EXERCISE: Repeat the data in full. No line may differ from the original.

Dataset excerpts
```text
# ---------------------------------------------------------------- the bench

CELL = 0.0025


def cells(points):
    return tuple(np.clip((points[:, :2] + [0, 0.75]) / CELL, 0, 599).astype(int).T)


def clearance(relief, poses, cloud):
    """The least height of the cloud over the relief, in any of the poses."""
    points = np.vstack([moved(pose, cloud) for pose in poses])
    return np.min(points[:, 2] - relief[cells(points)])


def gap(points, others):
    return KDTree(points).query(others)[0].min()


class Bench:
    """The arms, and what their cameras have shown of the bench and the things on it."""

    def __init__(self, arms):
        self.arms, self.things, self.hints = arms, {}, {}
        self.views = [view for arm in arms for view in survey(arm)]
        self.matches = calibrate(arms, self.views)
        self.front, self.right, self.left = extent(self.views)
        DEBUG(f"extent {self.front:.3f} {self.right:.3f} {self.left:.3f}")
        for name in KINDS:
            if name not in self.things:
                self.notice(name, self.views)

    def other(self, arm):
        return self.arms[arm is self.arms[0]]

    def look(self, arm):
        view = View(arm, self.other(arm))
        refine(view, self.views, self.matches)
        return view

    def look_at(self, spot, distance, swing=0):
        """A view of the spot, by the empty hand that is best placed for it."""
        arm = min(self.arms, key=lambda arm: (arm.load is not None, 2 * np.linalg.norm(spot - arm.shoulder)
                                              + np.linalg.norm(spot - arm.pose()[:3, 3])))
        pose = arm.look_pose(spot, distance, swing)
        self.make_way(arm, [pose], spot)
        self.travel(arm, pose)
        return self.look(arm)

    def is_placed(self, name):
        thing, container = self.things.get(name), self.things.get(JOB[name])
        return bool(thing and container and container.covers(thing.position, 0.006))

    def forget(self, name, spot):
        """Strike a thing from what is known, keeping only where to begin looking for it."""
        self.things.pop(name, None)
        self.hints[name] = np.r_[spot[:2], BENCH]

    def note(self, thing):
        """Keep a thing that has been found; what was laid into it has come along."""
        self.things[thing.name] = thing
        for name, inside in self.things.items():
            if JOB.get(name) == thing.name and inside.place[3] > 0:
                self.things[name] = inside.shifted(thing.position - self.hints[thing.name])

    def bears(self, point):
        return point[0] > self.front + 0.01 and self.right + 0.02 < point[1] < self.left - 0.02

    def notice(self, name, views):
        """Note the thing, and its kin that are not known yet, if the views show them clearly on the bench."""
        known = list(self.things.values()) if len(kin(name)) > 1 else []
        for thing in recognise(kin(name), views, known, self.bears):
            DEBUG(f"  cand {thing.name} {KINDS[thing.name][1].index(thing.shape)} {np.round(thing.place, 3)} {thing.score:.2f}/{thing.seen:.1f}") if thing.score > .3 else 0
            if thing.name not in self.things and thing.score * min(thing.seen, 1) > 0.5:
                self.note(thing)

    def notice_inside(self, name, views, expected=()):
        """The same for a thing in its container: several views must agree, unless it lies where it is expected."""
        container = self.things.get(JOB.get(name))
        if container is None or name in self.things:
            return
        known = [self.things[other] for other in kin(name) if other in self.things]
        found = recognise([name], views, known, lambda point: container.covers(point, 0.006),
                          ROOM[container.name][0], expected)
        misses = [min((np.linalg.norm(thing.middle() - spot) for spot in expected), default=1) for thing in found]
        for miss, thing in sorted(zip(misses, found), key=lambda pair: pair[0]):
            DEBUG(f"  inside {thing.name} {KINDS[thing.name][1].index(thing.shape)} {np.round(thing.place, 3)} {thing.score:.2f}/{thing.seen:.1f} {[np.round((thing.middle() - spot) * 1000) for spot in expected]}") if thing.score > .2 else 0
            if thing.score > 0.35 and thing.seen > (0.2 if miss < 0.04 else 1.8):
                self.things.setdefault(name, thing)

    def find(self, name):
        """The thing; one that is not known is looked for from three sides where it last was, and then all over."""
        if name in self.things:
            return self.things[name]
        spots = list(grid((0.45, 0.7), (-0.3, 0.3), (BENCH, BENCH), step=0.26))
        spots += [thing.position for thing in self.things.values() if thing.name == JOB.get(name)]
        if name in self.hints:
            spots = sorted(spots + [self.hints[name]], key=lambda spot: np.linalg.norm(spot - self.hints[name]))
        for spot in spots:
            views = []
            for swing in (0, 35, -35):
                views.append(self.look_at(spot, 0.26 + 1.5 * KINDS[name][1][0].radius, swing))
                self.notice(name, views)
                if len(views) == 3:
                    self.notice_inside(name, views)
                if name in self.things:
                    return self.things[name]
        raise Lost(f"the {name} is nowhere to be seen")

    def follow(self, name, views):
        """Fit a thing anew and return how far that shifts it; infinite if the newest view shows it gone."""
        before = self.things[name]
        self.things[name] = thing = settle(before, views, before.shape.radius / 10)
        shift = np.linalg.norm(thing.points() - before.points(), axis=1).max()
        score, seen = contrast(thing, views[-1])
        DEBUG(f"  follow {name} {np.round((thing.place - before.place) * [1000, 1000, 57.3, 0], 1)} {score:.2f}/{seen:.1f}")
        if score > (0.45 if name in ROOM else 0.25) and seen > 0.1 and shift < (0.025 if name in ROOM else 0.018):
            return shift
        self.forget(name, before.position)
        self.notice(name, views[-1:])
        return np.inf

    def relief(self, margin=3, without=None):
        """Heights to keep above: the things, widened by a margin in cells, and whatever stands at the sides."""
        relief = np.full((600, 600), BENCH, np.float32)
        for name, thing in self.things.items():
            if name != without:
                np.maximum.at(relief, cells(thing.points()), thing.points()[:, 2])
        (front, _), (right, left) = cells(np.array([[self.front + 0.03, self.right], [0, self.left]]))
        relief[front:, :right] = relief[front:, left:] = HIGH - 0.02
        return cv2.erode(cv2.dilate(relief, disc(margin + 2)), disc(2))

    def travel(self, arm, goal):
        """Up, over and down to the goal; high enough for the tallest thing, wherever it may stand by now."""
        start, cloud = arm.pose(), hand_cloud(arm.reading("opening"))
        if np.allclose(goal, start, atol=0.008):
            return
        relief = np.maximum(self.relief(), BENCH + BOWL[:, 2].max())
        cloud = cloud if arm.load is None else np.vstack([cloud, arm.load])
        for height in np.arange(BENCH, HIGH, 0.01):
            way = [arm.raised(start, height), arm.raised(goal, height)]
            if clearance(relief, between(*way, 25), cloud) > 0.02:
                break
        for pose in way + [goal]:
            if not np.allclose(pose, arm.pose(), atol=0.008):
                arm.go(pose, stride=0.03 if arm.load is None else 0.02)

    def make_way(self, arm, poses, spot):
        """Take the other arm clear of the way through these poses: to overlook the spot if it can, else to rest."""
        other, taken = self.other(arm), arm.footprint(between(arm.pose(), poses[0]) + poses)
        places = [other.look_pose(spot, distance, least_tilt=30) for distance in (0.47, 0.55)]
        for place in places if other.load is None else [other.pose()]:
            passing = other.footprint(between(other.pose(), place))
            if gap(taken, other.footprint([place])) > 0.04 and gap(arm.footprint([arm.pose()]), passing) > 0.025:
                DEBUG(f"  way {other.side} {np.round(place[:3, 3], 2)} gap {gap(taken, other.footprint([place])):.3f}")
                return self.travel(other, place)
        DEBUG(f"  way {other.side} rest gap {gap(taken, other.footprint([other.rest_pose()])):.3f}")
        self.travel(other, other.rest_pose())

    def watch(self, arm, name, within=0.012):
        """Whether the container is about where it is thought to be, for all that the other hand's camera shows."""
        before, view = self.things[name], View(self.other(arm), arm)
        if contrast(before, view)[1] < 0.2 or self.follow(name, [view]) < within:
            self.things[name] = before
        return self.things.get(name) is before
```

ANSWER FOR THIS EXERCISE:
```text
# ---------------------------------------------------------------- the bench

CELL = 0.0025


def cells(points):
    return tuple(np.clip((points[:, :2] + [0, 0.75]) / CELL, 0, 599).astype(int).T)


def clearance(relief, poses, cloud):
    """The least height of the cloud over the relief, in any of the poses."""
    points = np.vstack([moved(pose, cloud) for pose in poses])
    return np.min(points[:, 2] - relief[cells(points)])


def gap(points, others):
    return KDTree(points).query(others)[0].min()


class Bench:
    """The arms, and what their cameras have shown of the bench and the things on it."""

    def __init__(self, arms):
        self.arms, self.things, self.hints = arms, {}, {}
        self.views = [view for arm in arms for view in survey(arm)]
        self.matches = calibrate(arms, self.views)
        self.front, self.right, self.left = extent(self.views)
        DEBUG(f"extent {self.front:.3f} {self.right:.3f} {self.left:.3f}")
        for name in KINDS:
            if name not in self.things:
                self.notice(name, self.views)

    def other(self, arm):
        return self.arms[arm is self.arms[0]]

    def look(self, arm):
        view = View(arm, self.other(arm))
        refine(view, self.views, self.matches)
        return view

    def look_at(self, spot, distance, swing=0):
        """A view of the spot, by the empty hand that is best placed for it."""
        arm = min(self.arms, key=lambda arm: (arm.load is not None, 2 * np.linalg.norm(spot - arm.shoulder)
                                              + np.linalg.norm(spot - arm.pose()[:3, 3])))
        pose = arm.look_pose(spot, distance, swing)
        self.make_way(arm, [pose], spot)
        self.travel(arm, pose)
        return self.look(arm)

    def is_placed(self, name):
        thing, container = self.things.get(name), self.things.get(JOB[name])
        return bool(thing and container and container.covers(thing.position, 0.006))

    def forget(self, name, spot):
        """Strike a thing from what is known, keeping only where to begin looking for it."""
        self.things.pop(name, None)
        self.hints[name] = np.r_[spot[:2], BENCH]

    def note(self, thing):
        """Keep a thing that has been found; what was laid into it has come along."""
        self.things[thing.name] = thing
        for name, inside in self.things.items():
            if JOB.get(name) == thing.name and inside.place[3] > 0:
                self.things[name] = inside.shifted(thing.position - self.hints[thing.name])

    def bears(self, point):
        return point[0] > self.front + 0.01 and self.right + 0.02 < point[1] < self.left - 0.02

    def notice(self, name, views):
        """Note the thing, and its kin that are not known yet, if the views show them clearly on the bench."""
        known = list(self.things.values()) if len(kin(name)) > 1 else []
        for thing in recognise(kin(name), views, known, self.bears):
            DEBUG(f"  cand {thing.name} {KINDS[thing.name][1].index(thing.shape)} {np.round(thing.place, 3)} {thing.score:.2f}/{thing.seen:.1f}") if thing.score > .3 else 0
            if thing.name not in self.things and thing.score * min(thing.seen, 1) > 0.5:
                self.note(thing)

    def notice_inside(self, name, views, expected=()):
        """The same for a thing in its container: several views must agree, unless it lies where it is expected."""
        container = self.things.get(JOB.get(name))
        if container is None or name in self.things:
            return
        known = [self.things[other] for other in kin(name) if other in self.things]
        found = recognise([name], views, known, lambda point: container.covers(point, 0.006),
                          ROOM[container.name][0], expected)
        misses = [min((np.linalg.norm(thing.middle() - spot) for spot in expected), default=1) for thing in found]
        for miss, thing in sorted(zip(misses, found), key=lambda pair: pair[0]):
            DEBUG(f"  inside {thing.name} {KINDS[thing.name][1].index(thing.shape)} {np.round(thing.place, 3)} {thing.score:.2f}/{thing.seen:.1f} {[np.round((thing.middle() - spot) * 1000) for spot in expected]}") if thing.score > .2 else 0
            if thing.score > 0.35 and thing.seen > (0.2 if miss < 0.04 else 1.8):
                self.things.setdefault(name, thing)

    def find(self, name):
        """The thing; one that is not known is looked for from three sides where it last was, and then all over."""
        if name in self.things:
            return self.things[name]
        spots = list(grid((0.45, 0.7), (-0.3, 0.3), (BENCH, BENCH), step=0.26))
        spots += [thing.position for thing in self.things.values() if thing.name == JOB.get(name)]
        if name in self.hints:
            spots = sorted(spots + [self.hints[name]], key=lambda spot: np.linalg.norm(spot - self.hints[name]))
        for spot in spots:
            views = []
            for swing in (0, 35, -35):
                views.append(self.look_at(spot, 0.26 + 1.5 * KINDS[name][1][0].radius, swing))
                self.notice(name, views)
                if len(views) == 3:
                    self.notice_inside(name, views)
                if name in self.things:
                    return self.things[name]
        raise Lost(f"the {name} is nowhere to be seen")

    def follow(self, name, views):
        """Fit a thing anew and return how far that shifts it; infinite if the newest view shows it gone."""
        before = self.things[name]
        self.things[name] = thing = settle(before, views, before.shape.radius / 10)
        shift = np.linalg.norm(thing.points() - before.points(), axis=1).max()
        score, seen = contrast(thing, views[-1])
        DEBUG(f"  follow {name} {np.round((thing.place - before.place) * [1000, 1000, 57.3, 0], 1)} {score:.2f}/{seen:.1f}")
        if score > (0.45 if name in ROOM else 0.25) and seen > 0.1 and shift < (0.025 if name in ROOM else 0.018):
            return shift
        self.forget(name, before.position)
        self.notice(name, views[-1:])
        return np.inf

    def relief(self, margin=3, without=None):
        """Heights to keep above: the things, widened by a margin in cells, and whatever stands at the sides."""
        relief = np.full((600, 600), BENCH, np.float32)
        for name, thing in self.things.items():
            if name != without:
                np.maximum.at(relief, cells(thing.points()), thing.points()[:, 2])
        (front, _), (right, left) = cells(np.array([[self.front + 0.03, self.right], [0, self.left]]))
        relief[front:, :right] = relief[front:, left:] = HIGH - 0.02
        return cv2.erode(cv2.dilate(relief, disc(margin + 2)), disc(2))

    def travel(self, arm, goal):
        """Up, over and down to the goal; high enough for the tallest thing, wherever it may stand by now."""
        start, cloud = arm.pose(), hand_cloud(arm.reading("opening"))
        if np.allclose(goal, start, atol=0.008):
            return
        relief = np.maximum(self.relief(), BENCH + BOWL[:, 2].max())
        cloud = cloud if arm.load is None else np.vstack([cloud, arm.load])
        for height in np.arange(BENCH, HIGH, 0.01):
            way = [arm.raised(start, height), arm.raised(goal, height)]
            if clearance(relief, between(*way, 25), cloud) > 0.02:
                break
        for pose in way + [goal]:
            if not np.allclose(pose, arm.pose(), atol=0.008):
                arm.go(pose, stride=0.03 if arm.load is None else 0.02)

    def make_way(self, arm, poses, spot):
        """Take the other arm clear of the way through these poses: to overlook the spot if it can, else to rest."""
        other, taken = self.other(arm), arm.footprint(between(arm.pose(), poses[0]) + poses)
        places = [other.look_pose(spot, distance, least_tilt=30) for distance in (0.47, 0.55)]
        for place in places if other.load is None else [other.pose()]:
            passing = other.footprint(between(other.pose(), place))
            if gap(taken, other.footprint([place])) > 0.04 and gap(arm.footprint([arm.pose()]), passing) > 0.025:
                DEBUG(f"  way {other.side} {np.round(place[:3, 3], 2)} gap {gap(taken, other.footprint([place])):.3f}")
                return self.travel(other, place)
        DEBUG(f"  way {other.side} rest gap {gap(taken, other.footprint([other.rest_pose()])):.3f}")
        self.travel(other, other.rest_pose())

    def watch(self, arm, name, within=0.012):
        """Whether the container is about where it is thought to be, for all that the other hand's camera shows."""
        before, view = self.things[name], View(self.other(arm), arm)
        if contrast(before, view)[1] < 0.2 or self.follow(name, [view]) < within:
            self.things[name] = before
        return self.things.get(name) is before
```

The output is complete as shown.